S.Korea can reject USA call for Japan troops intervention in emergency
North Korea has deployed six more patrol vessels near the sea border with South Korea as Pyongyang continues its campaign to invalidate the maritime boundary in the Yellow Sea. The information was announced by a member of the National Assembly’s Public Administration & Security committee, Im Su-kyung.
The South Korean National Computing & Information Agency (NCIA) collected data on hacking attempts over the period of June 2011 to June 2015. The figures do not include attempted hacks automatically filtered out by web security systems, nor attacks recorded by the Defense Ministry and Seoul’s National Intelligence Service.
The biggest number of assaults targeted the Ministry of Foreign Affairs, which was under attack 8,663 times. Discussions about restoring the Gyeongwon Line, which would link Seoul with Wonsan in North Korea, could be tied to deliberations about resuming tours to Mt. Keumkang, which is close to Wonsan. Internet connectivity is famously limited in North Korea: the country reportedly has around 1,024 IP addresses-compared to some 123 million in the U.K.-and there is just a single cable linking North Korea’s network with that of China.
“We must do more to stop the growing number and the growing number of types of cyberattacks”, Su-kyung pointed out.
Those findings were debated Monday at special session of the UN’s rights council, which North Korea’s ambassador at-large, Ri Hung Sik, dismissed as “nearly three hours talking about a non-existent issue”.
Seoul has blamed Pyongyang for a number of cyber attacks in recent years. Seoul regained its peacetime operational control in 1994. They also fear being trapped like “rats in a hole” in the nets of the myriad fishing nurseries maintained by South Korean fisherman.
Only a few months ago the North Korean Embassy in Jakarta appeared to be in a festive mood after a memorandum of understanding was signed with Indonesia on scientific and cultural exchange and cooperation between universities, a South Korean Embassy official said.
A North Korean defector told the BBC in May that Pyongyang had an army of 6,000 trained military hackers and that the regime spends up to 20 percent of its military budget on cyber operations.
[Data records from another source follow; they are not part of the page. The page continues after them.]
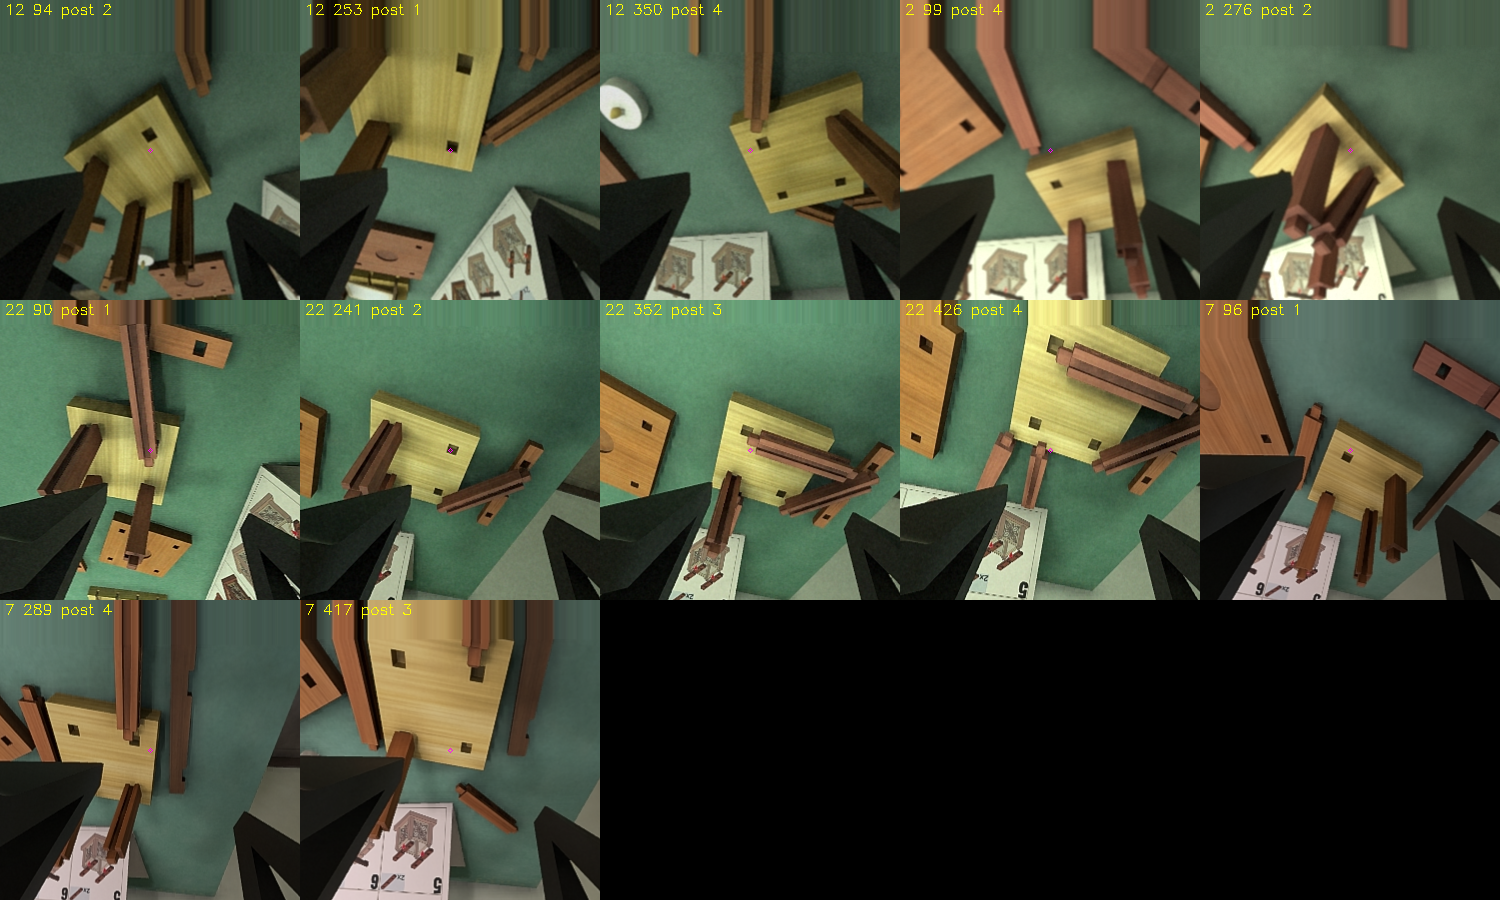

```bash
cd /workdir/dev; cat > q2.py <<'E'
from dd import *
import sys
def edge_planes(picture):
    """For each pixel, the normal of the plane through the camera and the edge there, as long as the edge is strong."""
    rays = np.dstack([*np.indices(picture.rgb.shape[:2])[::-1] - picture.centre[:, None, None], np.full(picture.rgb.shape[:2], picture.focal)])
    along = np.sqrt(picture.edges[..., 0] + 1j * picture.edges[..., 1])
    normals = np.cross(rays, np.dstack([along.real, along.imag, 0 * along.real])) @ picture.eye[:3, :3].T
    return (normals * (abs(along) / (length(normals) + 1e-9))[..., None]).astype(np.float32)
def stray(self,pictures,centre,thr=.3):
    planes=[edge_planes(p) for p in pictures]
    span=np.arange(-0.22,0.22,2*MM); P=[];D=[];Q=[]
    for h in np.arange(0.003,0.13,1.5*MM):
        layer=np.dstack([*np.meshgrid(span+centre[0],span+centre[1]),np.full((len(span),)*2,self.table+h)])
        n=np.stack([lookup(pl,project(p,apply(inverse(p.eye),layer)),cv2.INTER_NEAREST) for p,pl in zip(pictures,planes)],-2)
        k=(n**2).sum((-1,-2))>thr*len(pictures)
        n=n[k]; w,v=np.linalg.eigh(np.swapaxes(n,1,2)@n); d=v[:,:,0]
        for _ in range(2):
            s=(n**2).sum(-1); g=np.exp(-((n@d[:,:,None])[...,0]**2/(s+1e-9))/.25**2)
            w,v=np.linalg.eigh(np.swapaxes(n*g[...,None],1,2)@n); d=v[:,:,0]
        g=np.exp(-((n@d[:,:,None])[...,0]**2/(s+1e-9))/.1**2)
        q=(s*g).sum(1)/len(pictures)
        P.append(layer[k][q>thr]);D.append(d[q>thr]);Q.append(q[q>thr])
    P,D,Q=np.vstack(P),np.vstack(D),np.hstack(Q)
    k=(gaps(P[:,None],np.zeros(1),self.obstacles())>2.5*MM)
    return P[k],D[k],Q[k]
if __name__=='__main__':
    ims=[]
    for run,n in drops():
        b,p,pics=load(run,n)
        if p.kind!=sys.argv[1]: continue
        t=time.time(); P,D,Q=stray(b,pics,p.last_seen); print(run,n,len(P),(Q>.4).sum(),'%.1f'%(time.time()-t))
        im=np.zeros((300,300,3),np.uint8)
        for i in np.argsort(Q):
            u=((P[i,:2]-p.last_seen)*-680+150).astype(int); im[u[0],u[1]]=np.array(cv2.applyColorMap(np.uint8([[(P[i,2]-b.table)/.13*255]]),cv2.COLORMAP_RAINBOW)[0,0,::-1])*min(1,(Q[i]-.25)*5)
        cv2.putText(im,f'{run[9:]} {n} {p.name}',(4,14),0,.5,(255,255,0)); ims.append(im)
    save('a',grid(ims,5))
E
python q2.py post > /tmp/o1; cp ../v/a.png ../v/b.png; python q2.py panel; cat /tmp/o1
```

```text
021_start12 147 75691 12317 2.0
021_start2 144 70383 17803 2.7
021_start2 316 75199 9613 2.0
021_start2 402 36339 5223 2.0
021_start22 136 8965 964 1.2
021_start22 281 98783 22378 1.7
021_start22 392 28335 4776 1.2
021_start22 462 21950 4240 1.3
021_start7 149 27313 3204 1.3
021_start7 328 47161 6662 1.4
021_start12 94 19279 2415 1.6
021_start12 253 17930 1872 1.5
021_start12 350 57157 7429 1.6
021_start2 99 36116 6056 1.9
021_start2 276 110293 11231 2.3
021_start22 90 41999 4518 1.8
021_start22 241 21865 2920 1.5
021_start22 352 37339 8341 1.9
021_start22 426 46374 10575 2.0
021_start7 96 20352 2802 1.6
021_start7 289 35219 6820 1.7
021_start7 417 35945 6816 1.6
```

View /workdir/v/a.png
“It is extremely cruel of the administration of (North Korea) and a breach of fundamental human rights to deny the opportunity for families to be reunited”, he said, adding: “It is really a barbarous practice”.
In addition to the many South Koreans taken and held, hundreds of Japanese citizens are believed to have been taken to train North Korean spies in Japanese language and customs.